Bayview Correctional Facility
- Bayview Correctional Facility opposite Chelsea Piers.
- Interactive map of Bayview Correctional Facility
- Location: Manhattan, New York; 40°44′47″N 74°00′27″W﻿ / ﻿40.74639°N 74.00750°W;
- Status: Closed
- Security class: Medium security
- Population: 153 (October 2012)
- Closed: October 2012

= Bayview Correctional Facility =

Former women's prison in Manhattan, New York

Bayview Correctional Facility was a medium-security women's prison located at the south corner of West 20th Street and 11th Avenue in Manhattan, New York City, directly across the avenue from the Chelsea Piers sports complex. It was one of the few state penitentiaries in the middle of a major city in New York.

==History==
Bayview consisted of one large building and did not have grounds and a fenced perimeter, although an annex was later added. The building was designed by Shreve, Lamb & Harmon and it began its life as housing for sailors before being converted in the 1970s into a jail which held a maximum of 323 women, which represented approximately half of New York State's female prison population.

Covering the entire south wall of Bayview is the Venus, a mural painted by New York artist Knox Martin in 1970. Venus was commissioned by Doris Freedman of CityWalls (later the Public Art Fund). Today, Venus is almost entirely obscured by the neighboring building 100 Eleventh Avenue, completed in 2010.
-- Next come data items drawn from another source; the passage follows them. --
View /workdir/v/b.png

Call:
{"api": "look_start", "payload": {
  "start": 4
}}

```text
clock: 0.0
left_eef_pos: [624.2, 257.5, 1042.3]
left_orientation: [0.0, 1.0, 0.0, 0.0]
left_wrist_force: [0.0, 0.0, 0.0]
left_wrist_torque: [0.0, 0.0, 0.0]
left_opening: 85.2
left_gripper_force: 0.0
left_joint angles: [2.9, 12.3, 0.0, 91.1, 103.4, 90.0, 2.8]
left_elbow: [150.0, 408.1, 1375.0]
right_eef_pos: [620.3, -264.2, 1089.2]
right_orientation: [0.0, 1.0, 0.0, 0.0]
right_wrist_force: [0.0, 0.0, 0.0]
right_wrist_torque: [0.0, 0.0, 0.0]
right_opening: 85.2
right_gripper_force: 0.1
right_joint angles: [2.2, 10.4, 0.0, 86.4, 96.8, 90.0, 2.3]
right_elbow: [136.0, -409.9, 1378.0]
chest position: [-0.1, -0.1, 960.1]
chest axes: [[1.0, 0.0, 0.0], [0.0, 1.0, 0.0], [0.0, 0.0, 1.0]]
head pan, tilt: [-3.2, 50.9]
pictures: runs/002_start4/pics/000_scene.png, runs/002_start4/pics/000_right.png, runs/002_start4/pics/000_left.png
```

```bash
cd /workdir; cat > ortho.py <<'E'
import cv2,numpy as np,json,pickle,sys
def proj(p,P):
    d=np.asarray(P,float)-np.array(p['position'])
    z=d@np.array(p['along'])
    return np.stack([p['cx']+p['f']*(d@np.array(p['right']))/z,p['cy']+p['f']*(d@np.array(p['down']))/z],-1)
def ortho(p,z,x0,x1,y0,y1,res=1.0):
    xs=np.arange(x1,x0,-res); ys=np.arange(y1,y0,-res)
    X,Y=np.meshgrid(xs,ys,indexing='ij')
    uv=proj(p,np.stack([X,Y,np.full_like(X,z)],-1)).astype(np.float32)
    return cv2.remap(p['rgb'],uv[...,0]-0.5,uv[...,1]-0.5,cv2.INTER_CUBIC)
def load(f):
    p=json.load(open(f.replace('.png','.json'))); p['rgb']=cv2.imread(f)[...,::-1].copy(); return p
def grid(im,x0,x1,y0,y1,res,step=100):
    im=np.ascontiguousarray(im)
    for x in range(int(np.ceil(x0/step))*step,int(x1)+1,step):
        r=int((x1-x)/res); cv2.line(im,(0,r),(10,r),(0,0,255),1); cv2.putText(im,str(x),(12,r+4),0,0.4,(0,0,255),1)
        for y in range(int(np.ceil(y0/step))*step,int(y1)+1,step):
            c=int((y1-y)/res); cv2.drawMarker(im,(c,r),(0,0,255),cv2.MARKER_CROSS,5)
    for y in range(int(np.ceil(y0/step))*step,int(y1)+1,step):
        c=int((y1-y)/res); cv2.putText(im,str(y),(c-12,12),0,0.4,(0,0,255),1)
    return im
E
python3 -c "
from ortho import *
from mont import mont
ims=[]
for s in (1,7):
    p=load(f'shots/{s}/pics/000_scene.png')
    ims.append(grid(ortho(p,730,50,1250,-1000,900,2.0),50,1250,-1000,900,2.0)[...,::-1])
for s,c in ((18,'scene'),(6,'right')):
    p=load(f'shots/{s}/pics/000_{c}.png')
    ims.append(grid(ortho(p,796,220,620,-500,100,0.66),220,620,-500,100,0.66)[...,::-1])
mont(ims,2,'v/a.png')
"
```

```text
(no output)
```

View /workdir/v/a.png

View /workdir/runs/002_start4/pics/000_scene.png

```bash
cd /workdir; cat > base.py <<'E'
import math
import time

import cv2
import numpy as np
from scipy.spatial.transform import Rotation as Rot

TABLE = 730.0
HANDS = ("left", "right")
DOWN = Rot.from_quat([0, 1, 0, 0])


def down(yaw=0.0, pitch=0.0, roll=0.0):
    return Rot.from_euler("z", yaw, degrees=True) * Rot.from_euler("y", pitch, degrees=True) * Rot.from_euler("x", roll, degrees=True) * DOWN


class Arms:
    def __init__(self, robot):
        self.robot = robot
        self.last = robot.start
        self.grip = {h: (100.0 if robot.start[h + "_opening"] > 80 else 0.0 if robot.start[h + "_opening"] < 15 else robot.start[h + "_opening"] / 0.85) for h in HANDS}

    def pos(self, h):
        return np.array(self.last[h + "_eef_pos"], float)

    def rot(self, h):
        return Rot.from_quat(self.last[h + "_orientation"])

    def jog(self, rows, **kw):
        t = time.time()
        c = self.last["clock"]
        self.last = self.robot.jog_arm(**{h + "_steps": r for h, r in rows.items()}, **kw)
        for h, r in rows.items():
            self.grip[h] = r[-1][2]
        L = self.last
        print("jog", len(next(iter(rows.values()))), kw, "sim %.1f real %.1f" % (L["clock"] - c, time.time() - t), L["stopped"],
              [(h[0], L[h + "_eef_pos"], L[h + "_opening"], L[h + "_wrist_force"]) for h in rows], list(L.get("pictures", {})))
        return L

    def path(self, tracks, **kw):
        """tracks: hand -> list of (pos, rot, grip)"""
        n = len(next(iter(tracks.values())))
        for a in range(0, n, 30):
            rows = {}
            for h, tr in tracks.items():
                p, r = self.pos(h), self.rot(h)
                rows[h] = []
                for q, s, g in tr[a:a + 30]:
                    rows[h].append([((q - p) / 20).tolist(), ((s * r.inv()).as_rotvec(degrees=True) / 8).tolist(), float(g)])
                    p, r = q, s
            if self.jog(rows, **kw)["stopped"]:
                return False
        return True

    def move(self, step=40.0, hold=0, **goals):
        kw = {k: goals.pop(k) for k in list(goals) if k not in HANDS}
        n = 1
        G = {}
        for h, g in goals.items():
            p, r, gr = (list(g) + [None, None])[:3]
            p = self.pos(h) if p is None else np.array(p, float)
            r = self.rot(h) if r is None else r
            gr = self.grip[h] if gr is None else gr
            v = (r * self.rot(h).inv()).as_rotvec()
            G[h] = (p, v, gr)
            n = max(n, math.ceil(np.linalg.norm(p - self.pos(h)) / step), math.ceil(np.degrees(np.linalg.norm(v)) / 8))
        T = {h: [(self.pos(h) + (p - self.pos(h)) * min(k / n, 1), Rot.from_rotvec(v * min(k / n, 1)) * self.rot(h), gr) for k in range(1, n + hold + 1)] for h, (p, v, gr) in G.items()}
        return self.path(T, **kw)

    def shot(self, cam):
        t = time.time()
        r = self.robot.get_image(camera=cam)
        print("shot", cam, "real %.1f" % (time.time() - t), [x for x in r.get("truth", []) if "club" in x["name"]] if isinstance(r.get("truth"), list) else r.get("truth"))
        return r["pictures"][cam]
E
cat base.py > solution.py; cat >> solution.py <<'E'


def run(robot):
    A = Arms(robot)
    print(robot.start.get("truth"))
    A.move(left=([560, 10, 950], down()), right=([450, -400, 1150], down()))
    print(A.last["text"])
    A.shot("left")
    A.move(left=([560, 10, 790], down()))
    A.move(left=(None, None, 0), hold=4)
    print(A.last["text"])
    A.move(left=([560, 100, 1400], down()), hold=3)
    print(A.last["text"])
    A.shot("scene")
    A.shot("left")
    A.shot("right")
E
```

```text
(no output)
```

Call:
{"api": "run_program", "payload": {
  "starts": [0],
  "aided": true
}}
Featured on the New York State Correction Officer Informational Page's "History of Bayview" is the following statement:

In 1970, prior to the rejuvenation of the district, Bayview's entire south wall was decorated with a red and pink abstract painting, called "Venus" by artist Knox Martin. The mural, conspicuous for its size and beauty, has often been used on post cards. It is also conspicuous—in a culture that regards large, exposed surface as prime advertising space—for not being a billboard. Not surprisingly, advertisers call from time to time with proposals to lease the wall for commercial messages, but Bayview doesn't want its beautiful Venus covered over with a beer or jeans ad.

Besides, it's state property.

Before Superstorm Sandy hit in October 2012, Bayview's 153 prisoners were evacuated and sent to other facilities. The building sustained worth of damage as a result of storm damage and remained closed due to NYS Budgetary reasons. Following the announcement that the building would be sold, a number of plans for its future developed. Among those was a center for women's advocacy under the auspices of the NoVo Foundation, which was abandoned in 2019. As of 2020, the building's future status is unknown.